如果要按照“决定性瞬间”的法则给张爱玲拍一张照片,我将选择定格这一刻:
一九四五年元宵节的黄昏,送走好友苏青后,张爱玲来到公寓阳台上,看见一轮红色的月亮粘在远处高楼的边缘,下面是众生层峦迭嶂的复杂人生。
这一刻她为这人间下了断语: 这是乱世。
这是一个预言者的背影。
张爱玲是公认的天才,天才到近似于“巫”。
往小里说,她仿佛是细密沉重的水银,能沉到任何物质的内部去探寻到最实质的内容。
小时候,张爱玲父母离异,父亲再娶。对于自己的后母,张爱玲很没有好感 ,认为她势利、心机,两人很不对付。但就是这样,她仍能钻进对方心里去。
一次张爱玲在父亲书房里写作文,写完后忘记带走留在了那里。后母孙用蕃无意中看到,发现题目叫做《后母的心》,事关自己,就好奇地看了下去。
一看之不禁下大为叹服!
一个小女孩,竟把为人后母者的处境和心情刻画得丝丝入扣,孙用蕃竟几乎落下泪来,觉得即使是自己剖白自己的心声,也未必能形容得这样准确。
孙用蕃赶紧把这篇文章拿给丈夫看,以后每逢家里来了亲友,也把文章拿出来讲说讲说,竟成了她堵住别人闲话的最好用的辩白书。
同样看一本书,别人领会到的不及她的百分之一。
她曾经嫁的那个胡兰成,虽说德行有亏,但也算得上是一个传统文化浸泡出来的才子,自以为古文上面肯定比张爱玲强。没想到两人一起读书,书上的文字也忒偏心,只是向张爱玲一个人打招呼。

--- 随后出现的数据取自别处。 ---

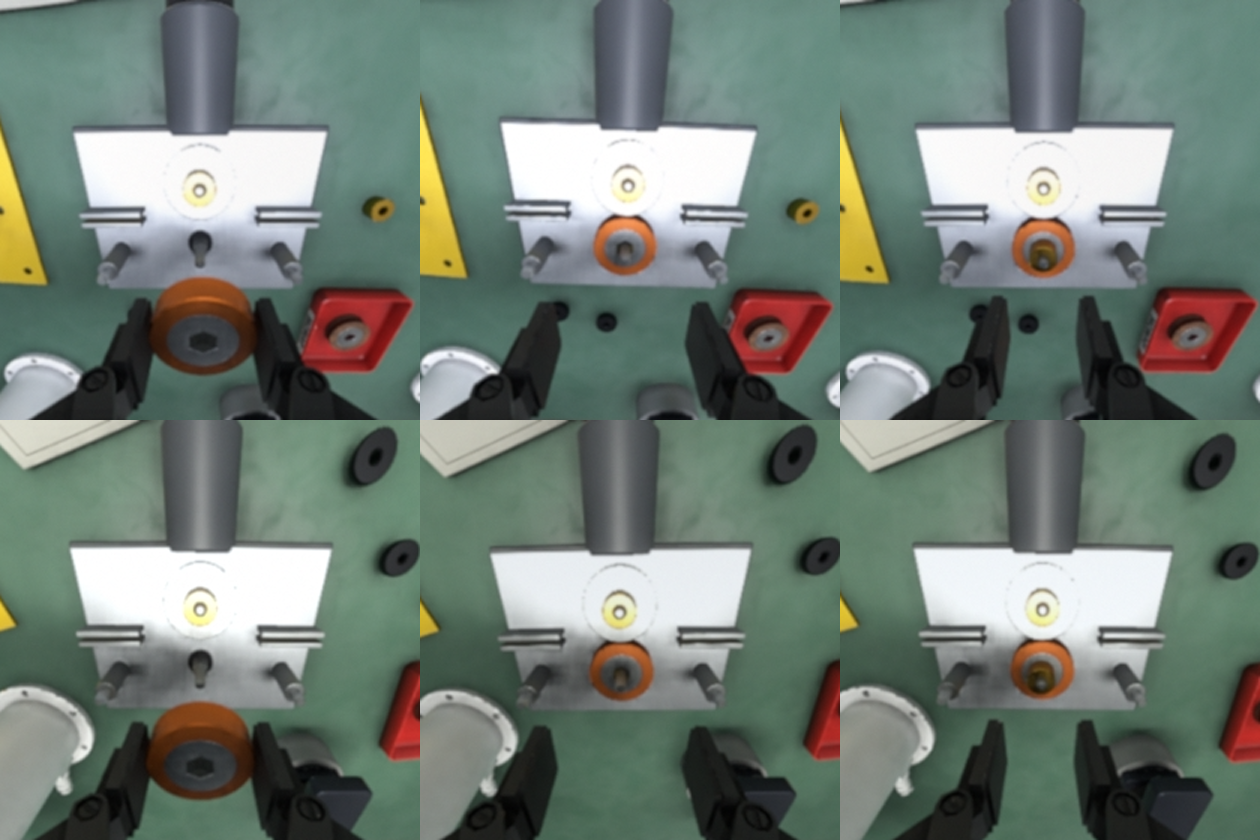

翻开诗经中的大雅,才念个开头“倬彼云汉,昭回於天”,张爱玲就是一惊:“啊!真真的是大旱年岁。”后面发现这诗果然是关于一场旱灾的。
两人又念《古诗十九首》:燕赵有佳人,美者颜如玉,被服罗裳衣,当户理清曲。她点评说:“真是贞洁,那是妓女呀!”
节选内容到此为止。